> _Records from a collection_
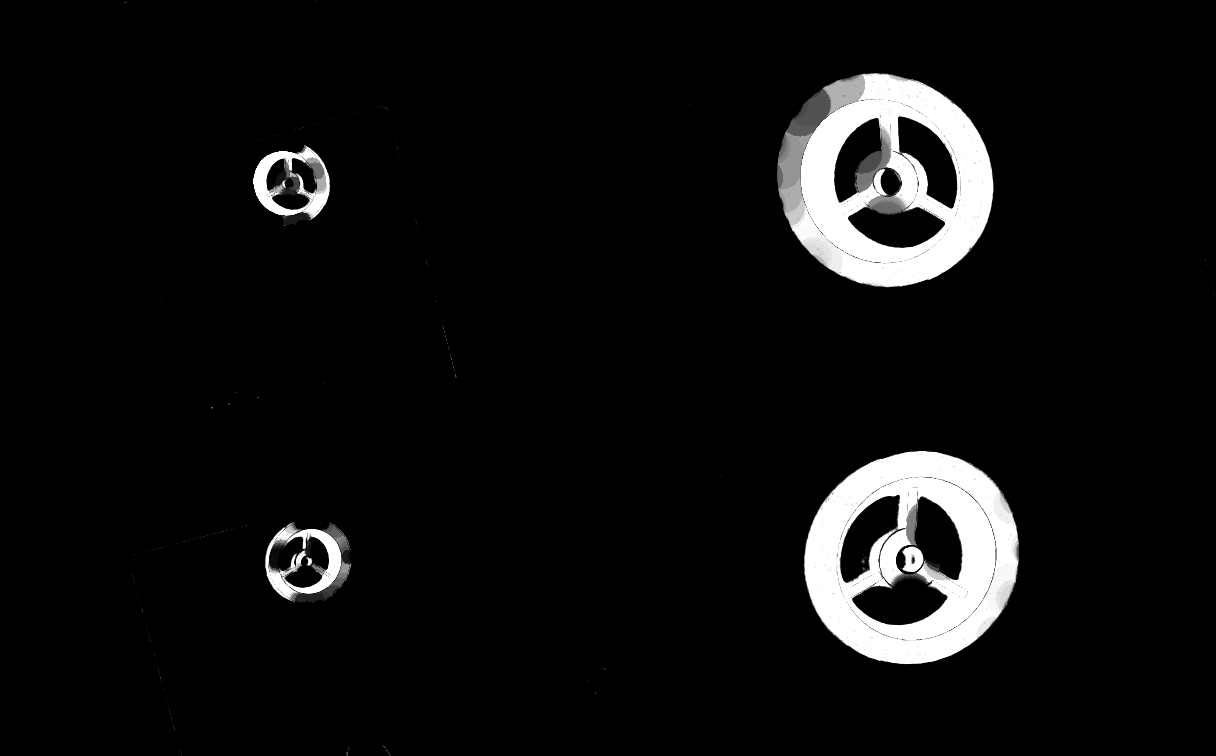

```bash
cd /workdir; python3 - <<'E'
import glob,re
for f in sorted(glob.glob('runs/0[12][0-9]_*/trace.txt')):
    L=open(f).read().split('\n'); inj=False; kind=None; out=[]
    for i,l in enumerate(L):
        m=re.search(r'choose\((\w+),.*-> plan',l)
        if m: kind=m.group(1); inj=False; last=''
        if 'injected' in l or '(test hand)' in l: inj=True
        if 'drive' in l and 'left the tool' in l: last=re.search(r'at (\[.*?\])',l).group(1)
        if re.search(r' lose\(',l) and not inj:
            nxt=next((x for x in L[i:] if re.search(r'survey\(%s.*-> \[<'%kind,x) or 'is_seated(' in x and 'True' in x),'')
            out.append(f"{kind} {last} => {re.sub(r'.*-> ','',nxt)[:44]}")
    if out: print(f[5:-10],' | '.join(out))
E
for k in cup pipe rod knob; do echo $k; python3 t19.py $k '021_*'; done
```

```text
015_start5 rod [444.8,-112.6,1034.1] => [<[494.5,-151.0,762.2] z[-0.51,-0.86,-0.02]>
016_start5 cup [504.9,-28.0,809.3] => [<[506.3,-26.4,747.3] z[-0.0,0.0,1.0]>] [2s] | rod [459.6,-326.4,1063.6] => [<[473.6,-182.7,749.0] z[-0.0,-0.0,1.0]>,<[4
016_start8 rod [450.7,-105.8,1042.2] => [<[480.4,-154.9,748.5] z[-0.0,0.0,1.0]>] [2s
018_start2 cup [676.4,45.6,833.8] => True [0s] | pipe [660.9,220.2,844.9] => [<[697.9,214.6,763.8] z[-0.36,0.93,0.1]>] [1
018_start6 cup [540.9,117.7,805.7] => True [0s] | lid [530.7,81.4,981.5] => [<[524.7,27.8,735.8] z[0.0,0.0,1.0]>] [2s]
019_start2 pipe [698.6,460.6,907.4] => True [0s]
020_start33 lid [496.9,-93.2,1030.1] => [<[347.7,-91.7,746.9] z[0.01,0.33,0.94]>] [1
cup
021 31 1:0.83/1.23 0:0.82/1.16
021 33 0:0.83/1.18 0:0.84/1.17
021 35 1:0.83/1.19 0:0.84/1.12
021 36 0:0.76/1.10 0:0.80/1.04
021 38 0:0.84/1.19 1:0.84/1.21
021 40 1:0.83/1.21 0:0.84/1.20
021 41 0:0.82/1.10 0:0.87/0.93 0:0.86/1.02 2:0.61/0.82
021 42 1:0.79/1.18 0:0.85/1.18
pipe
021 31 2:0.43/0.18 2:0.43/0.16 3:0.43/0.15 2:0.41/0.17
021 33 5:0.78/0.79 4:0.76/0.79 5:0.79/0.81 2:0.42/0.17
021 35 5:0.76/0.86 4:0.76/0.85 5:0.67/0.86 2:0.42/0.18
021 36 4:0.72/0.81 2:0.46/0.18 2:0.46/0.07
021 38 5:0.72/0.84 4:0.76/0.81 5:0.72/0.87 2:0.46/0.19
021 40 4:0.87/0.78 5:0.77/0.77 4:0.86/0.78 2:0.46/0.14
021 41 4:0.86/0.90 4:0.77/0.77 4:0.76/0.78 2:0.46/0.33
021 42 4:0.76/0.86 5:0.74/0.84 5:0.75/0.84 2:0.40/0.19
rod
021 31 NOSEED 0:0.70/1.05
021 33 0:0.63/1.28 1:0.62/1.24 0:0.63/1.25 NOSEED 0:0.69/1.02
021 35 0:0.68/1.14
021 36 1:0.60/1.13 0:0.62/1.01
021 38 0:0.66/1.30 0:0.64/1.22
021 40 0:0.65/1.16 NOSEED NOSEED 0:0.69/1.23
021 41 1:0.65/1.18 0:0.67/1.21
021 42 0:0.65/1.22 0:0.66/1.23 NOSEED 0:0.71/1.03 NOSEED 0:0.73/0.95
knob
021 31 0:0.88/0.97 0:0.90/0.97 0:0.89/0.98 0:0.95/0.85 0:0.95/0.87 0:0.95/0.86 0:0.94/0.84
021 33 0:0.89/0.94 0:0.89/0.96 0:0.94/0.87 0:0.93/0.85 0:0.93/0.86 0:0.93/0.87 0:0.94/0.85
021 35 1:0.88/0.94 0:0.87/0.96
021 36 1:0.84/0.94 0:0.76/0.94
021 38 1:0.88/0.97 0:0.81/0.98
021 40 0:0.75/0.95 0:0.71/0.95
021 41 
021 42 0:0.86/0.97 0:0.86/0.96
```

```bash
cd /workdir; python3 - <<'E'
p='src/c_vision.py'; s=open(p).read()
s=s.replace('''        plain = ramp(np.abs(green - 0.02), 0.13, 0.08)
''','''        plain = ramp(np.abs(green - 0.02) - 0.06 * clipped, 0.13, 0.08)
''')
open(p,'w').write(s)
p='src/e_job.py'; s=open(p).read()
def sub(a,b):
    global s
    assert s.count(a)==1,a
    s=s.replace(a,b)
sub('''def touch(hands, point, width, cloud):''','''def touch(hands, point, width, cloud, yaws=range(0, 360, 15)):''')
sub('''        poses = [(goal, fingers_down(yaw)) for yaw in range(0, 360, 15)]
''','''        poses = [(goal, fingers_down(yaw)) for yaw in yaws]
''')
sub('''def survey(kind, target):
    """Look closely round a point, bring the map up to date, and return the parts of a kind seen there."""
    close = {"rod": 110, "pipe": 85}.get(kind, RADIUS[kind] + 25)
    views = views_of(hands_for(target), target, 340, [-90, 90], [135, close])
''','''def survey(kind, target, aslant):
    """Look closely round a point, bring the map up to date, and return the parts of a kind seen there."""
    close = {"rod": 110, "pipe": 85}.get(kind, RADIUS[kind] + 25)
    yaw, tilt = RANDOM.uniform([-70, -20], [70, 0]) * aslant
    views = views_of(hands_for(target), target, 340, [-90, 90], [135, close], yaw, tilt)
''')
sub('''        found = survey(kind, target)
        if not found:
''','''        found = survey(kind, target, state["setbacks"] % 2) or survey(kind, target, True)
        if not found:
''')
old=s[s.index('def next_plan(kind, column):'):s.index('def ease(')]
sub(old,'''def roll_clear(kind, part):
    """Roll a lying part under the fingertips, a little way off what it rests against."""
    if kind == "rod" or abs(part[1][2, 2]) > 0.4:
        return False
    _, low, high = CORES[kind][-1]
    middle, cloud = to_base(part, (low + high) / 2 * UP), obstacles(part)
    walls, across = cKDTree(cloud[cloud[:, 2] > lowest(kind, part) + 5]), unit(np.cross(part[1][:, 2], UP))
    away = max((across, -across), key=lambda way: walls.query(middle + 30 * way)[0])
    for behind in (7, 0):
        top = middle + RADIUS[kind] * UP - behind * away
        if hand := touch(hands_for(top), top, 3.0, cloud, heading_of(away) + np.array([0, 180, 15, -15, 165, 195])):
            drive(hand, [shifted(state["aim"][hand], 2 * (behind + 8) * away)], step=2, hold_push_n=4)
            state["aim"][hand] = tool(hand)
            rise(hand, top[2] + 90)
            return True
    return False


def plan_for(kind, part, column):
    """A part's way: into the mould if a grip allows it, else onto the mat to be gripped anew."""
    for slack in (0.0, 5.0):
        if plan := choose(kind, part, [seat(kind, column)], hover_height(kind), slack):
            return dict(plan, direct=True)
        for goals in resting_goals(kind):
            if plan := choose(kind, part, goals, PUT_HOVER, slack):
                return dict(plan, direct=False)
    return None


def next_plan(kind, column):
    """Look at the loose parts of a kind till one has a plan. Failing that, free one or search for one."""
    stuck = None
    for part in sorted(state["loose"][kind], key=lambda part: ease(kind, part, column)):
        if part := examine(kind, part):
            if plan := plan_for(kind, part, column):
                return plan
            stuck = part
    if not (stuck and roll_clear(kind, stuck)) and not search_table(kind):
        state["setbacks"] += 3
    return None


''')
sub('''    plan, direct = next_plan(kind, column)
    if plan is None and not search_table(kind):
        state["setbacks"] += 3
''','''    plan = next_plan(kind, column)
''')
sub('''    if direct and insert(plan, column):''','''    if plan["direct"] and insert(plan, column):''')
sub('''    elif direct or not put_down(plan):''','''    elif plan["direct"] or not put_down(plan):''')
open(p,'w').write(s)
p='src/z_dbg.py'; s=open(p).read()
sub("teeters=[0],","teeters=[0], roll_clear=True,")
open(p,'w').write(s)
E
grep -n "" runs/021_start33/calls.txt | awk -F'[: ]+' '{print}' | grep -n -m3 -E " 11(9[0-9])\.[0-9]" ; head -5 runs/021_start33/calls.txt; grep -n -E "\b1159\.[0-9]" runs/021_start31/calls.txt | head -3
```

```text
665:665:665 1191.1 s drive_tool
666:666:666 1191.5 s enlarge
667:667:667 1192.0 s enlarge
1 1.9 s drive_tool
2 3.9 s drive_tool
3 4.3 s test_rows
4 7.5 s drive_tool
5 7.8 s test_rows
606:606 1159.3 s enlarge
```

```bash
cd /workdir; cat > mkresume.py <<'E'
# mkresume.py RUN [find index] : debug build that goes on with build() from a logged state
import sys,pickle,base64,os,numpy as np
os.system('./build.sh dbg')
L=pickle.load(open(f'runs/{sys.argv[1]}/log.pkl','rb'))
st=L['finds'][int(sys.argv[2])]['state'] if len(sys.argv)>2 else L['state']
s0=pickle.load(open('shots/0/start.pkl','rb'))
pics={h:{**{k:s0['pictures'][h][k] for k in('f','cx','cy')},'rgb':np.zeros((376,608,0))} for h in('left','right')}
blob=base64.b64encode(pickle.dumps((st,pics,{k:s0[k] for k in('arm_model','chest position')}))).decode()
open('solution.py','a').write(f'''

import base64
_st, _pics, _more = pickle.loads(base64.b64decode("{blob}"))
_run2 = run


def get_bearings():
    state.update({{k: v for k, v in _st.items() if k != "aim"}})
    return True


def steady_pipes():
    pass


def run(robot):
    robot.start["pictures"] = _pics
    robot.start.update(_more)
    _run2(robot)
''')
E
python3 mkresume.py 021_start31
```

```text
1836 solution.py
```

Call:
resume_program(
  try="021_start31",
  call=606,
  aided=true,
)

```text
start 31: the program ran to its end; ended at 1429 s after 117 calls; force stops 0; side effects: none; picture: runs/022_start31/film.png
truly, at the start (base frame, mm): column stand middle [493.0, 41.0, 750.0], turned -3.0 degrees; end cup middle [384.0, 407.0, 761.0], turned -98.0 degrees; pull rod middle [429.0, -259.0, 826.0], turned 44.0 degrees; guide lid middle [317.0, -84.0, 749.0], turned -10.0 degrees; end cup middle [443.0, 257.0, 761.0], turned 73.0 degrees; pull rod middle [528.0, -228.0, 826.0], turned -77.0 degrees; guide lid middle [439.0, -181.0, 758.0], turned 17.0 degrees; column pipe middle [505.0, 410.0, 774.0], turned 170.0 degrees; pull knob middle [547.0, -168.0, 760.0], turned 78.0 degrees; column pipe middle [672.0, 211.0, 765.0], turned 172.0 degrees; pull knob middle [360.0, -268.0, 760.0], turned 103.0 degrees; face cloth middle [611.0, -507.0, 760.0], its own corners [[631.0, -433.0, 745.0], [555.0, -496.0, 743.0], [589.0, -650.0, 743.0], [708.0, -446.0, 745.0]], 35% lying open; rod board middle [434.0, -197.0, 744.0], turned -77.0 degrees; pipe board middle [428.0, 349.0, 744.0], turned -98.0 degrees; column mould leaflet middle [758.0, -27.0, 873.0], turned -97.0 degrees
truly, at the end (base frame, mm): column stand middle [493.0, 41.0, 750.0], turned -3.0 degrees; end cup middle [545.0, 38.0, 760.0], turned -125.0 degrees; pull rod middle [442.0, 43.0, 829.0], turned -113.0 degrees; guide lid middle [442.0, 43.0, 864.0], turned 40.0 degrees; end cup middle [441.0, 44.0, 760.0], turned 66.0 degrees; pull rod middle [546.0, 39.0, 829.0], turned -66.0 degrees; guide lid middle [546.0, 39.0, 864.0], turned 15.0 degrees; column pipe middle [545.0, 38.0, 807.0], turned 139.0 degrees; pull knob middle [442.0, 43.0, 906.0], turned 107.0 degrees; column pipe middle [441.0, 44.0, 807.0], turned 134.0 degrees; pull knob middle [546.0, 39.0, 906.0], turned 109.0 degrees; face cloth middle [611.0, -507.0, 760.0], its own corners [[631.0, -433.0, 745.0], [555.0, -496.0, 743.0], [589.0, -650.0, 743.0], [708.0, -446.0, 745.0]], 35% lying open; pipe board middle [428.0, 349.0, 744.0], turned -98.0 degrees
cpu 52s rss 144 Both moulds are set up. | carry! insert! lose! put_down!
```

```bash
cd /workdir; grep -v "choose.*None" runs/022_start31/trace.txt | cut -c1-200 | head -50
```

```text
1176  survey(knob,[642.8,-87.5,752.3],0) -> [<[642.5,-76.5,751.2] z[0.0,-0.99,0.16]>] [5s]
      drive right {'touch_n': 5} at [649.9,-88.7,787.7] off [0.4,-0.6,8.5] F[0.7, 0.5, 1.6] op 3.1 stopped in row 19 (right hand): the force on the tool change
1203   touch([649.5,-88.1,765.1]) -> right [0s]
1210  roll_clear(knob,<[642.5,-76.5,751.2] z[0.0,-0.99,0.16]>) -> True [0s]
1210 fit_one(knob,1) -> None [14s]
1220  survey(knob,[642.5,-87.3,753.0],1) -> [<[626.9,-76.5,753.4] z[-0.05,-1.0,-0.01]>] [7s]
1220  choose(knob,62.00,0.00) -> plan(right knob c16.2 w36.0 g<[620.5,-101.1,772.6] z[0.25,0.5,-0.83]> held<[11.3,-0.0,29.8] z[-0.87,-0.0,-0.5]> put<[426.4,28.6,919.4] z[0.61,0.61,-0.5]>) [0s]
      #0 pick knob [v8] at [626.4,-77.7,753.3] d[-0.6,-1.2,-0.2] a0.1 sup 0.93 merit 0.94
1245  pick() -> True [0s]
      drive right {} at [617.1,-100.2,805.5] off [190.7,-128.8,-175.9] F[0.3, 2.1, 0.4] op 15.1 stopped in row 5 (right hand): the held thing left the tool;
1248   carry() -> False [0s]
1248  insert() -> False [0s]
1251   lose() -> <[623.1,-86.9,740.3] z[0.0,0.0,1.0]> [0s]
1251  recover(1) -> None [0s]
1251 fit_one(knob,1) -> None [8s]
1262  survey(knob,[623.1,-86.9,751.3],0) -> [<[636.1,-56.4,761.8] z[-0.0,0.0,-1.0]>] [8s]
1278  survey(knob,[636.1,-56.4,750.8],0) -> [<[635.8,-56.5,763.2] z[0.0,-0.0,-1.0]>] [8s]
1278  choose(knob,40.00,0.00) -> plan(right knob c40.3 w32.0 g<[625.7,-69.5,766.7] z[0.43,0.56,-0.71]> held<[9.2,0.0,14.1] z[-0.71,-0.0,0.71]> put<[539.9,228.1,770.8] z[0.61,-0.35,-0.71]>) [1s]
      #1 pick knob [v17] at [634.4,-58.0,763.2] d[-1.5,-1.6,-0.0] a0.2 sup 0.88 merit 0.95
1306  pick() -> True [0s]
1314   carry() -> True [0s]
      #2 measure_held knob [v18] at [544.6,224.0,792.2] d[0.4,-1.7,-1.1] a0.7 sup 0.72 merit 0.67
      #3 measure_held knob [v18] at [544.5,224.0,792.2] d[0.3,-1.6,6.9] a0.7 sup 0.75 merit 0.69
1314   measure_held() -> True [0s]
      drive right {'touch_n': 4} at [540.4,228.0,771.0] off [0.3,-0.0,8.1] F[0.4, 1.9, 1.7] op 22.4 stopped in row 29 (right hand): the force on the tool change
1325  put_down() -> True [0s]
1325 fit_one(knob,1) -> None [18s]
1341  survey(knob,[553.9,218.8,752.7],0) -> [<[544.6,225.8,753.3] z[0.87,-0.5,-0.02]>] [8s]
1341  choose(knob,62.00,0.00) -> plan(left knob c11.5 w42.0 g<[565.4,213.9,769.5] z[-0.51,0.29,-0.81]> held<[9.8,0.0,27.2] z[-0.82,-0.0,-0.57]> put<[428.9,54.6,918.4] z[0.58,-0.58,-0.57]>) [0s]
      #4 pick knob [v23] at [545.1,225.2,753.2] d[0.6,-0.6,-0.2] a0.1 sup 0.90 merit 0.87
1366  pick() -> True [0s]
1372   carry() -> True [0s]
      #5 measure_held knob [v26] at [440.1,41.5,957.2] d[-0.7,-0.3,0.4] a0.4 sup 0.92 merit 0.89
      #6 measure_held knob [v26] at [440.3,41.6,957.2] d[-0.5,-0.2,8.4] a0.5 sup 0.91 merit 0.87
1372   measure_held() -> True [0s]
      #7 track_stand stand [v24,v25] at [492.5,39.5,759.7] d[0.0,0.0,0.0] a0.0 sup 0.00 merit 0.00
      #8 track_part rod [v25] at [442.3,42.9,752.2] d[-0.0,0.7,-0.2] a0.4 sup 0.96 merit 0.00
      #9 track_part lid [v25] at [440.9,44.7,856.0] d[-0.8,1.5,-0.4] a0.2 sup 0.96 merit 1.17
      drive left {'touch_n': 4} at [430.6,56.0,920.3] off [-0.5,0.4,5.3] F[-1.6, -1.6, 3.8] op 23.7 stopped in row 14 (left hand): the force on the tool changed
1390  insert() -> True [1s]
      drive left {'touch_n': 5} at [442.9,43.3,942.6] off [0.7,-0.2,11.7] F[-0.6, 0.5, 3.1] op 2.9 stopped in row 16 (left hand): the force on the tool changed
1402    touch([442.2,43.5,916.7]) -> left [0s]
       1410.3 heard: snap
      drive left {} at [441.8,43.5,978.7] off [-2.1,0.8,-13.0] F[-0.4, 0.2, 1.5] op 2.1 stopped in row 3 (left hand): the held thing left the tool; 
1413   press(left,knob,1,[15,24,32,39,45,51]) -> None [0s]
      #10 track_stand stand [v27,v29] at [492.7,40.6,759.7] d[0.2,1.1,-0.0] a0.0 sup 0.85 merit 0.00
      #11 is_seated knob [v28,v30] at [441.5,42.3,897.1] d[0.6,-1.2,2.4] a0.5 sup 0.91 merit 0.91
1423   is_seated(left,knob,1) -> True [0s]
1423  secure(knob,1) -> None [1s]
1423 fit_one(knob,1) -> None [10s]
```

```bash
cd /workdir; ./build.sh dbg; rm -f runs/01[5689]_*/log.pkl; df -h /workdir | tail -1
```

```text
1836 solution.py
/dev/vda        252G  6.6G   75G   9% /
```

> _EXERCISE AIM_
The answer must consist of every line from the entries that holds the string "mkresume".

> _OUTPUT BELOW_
cd /workdir; cat > mkresume.py <<'E'
# mkresume.py RUN [find index] : debug build that goes on with build() from a logged state
python3 mkresume.py 021_start31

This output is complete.